Is Allen Whiting a farmer or a painter? That is the question asked by many in the documentary film A Painter Who Farms, shown by the Martha’s Vineyard Film Festival at the Agricultural Society in West Tisbury this past Saturday. While the question elicits a variety of answers, Granary Gallery owner Chis Morse sums it up in the first few minutes of the film.

“Is he a farmer or a painter? He’s someone that balances both very well,” Mr. Morse says.

That balance is something Mr. Whiting has been practicing for a long time, all while harvesting both crops and inspiration from the Island’s land.

“It’s like dancing or cooking or making love,” Mr. Whiting says in the film. Sometimes you have to just put the book down and go for it.”

The Agricultural Hall was packed on Saturday night. — Mark Alan Lovewell

The documentary, produced and directed by Barbarella and David Fokos, takes a closer look at Mr. Whiting’s journey, and how his love of painting and farming meld together to create a plethora of picturesque moments. These moments also work to reveal Mr. Whiting’s character—one of a man who in addition to being a “painter who farms” is a devoted father, husband, grandfather, jokester and hopeless romantic.

The romantic in Mr. Whiting makes himself apparent on-screen in many facets, whether he is carefully cleaning his paintbrushes, spreading feed for the 30 sheep racing around his property or recalling stories of his family, who has been living and farming on the Vineyard for 12 generations. In one particularly tender moment, Mr. Whiting reads his favorite poem penned by his grandmother, Emma Mayhew Whiting.

“Oh who I, Lord, am I/That I should have the sea and sky.../For Thou in kindness destined me/To love my meadow by the sea,” Mr. Whiting recites, nestled closely to his wife Lynne in their West Tisbury home.

For Mr. Whiting, that meadow by the sea is Black Point, an up-Island getaway of which he says he’s gotten “two to three hundred” paintings out of in the last 40 years. The camera pans to the water lapping up onto the peanut butter colored sand and then back to Mr. Whiting who’s capturing it all, one delicate brush stroke at a time.

Mr. Whiting still farms the land his family has lived on for 12 generations — Barbarella and David Fokos

“I think nature has the answers,” Mr. Whiting says, who never relies on a photograph of a place in order to create his paintings. “By working alone and working in front of nature that’s where I hope to find the answers for myself.”

Mr. Whiting can also be seen searching for those answers on his farm in West Tisbury, although he’s not often alone in that setting. Mrs. Whiting or his grandson Asa are shown accompanying him — whether collecting fresh eggs, going for tractor rides, or moving hay, the farm is a family affair.

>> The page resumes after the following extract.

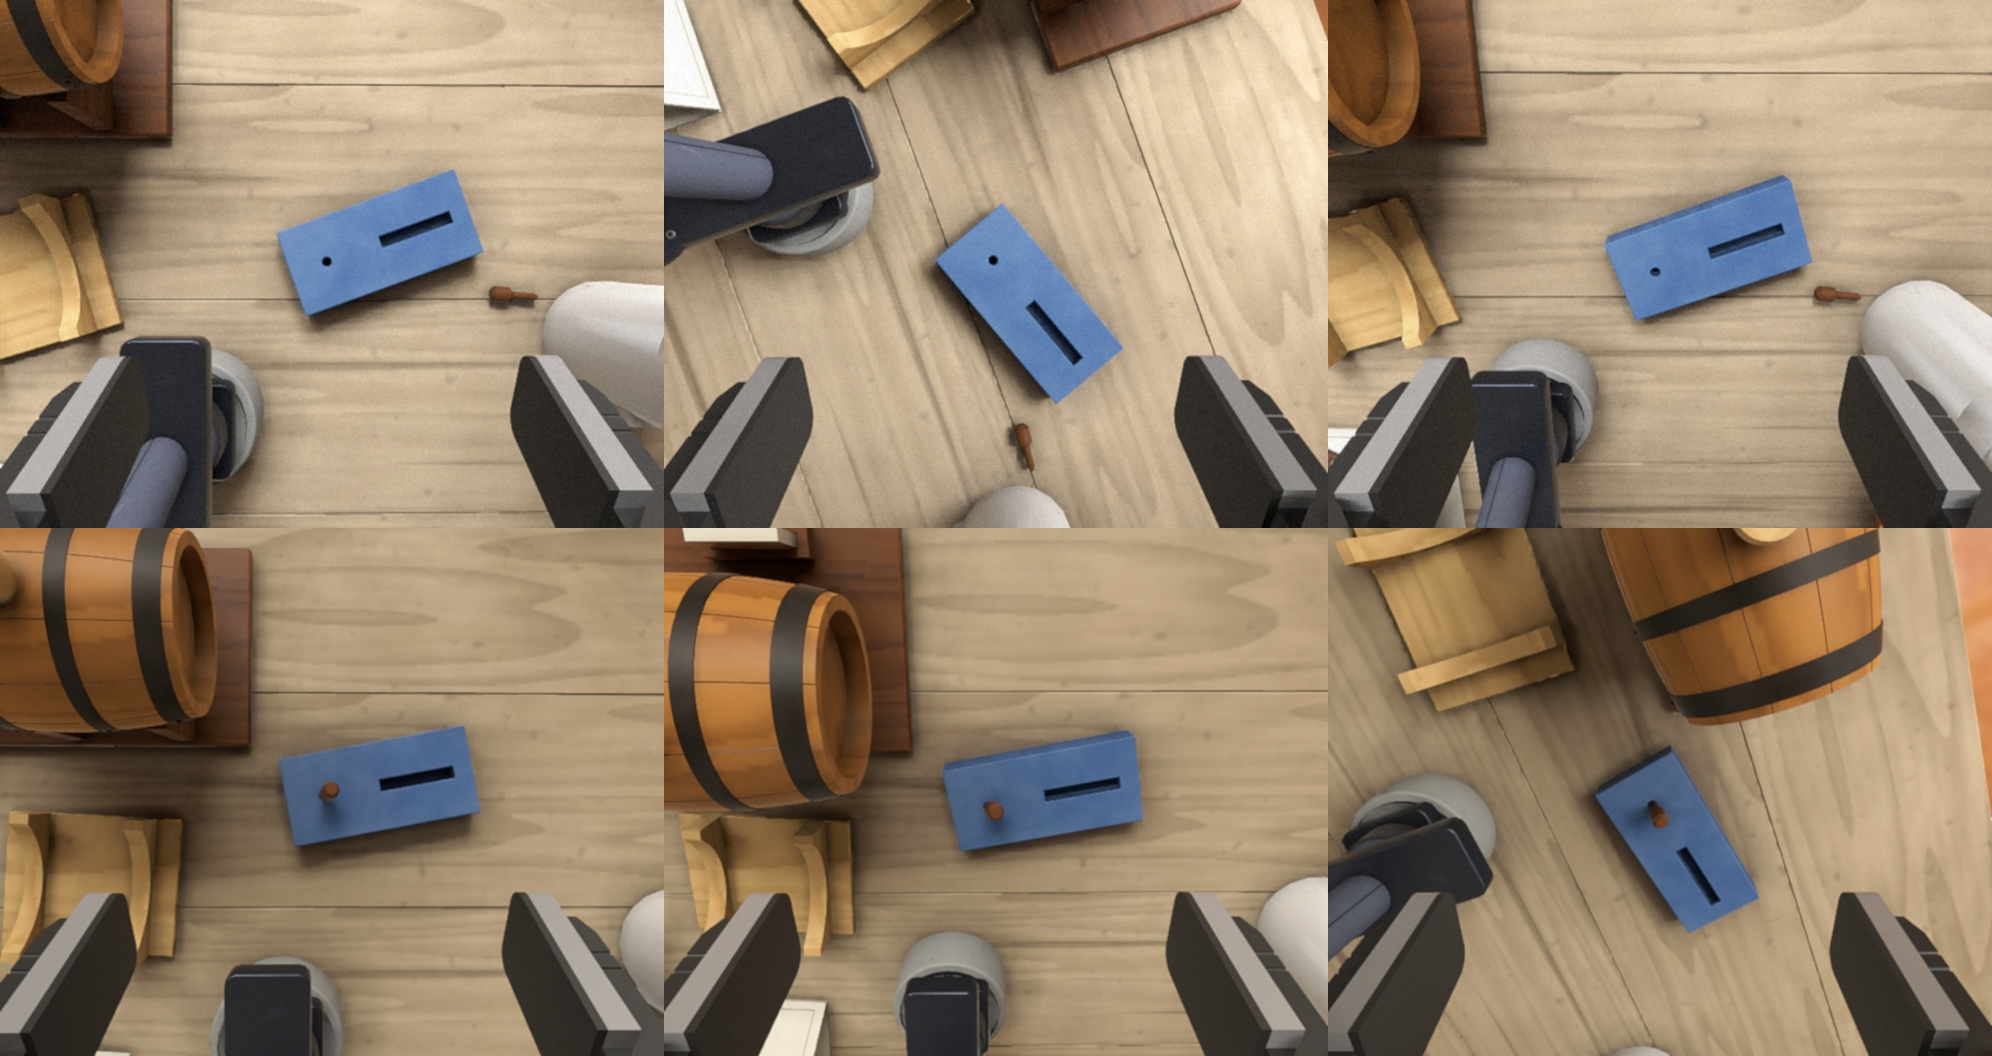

“Sometimes I say I’m in the one per cent,” Mr. Whiting says. “That’s one per cent of people who were born on farms in New England during World War II who are still on that farm.”

The farmland also houses Mr. Whiting’s studio, a robust wooden structure filled with easels, paint cans, and acrylics in every color. The paintings crafted in this space often end up in the Davis House Gallery, an expanse in the Whiting’s home first opened by the couple in 1982. This summer, the gallery will open to the public beginning July 1.

Mr. and Mrs. Whiting participated in a discussion following the film, moderated by Mr. Whiting’s longtime friend Chris Murphy. Many audience members voiced their fondness of his work as well as their gratitude for capturing the spirit of the Island. Brian Athearn, president of the Agricultural Society, offered a different kind of thanks.

“I grew up in West Tisbury and I wanted my kids to know what it was like to grow up on the Vineyard and what it was like to be in the farming community,” Mr. Athearn said. “And it meant literally everything to me and my wife. We wanted to teach our kids what it was like to raise animals and find your own way. And I learned that from you, inadvertently. So I just wanted to say thank you.”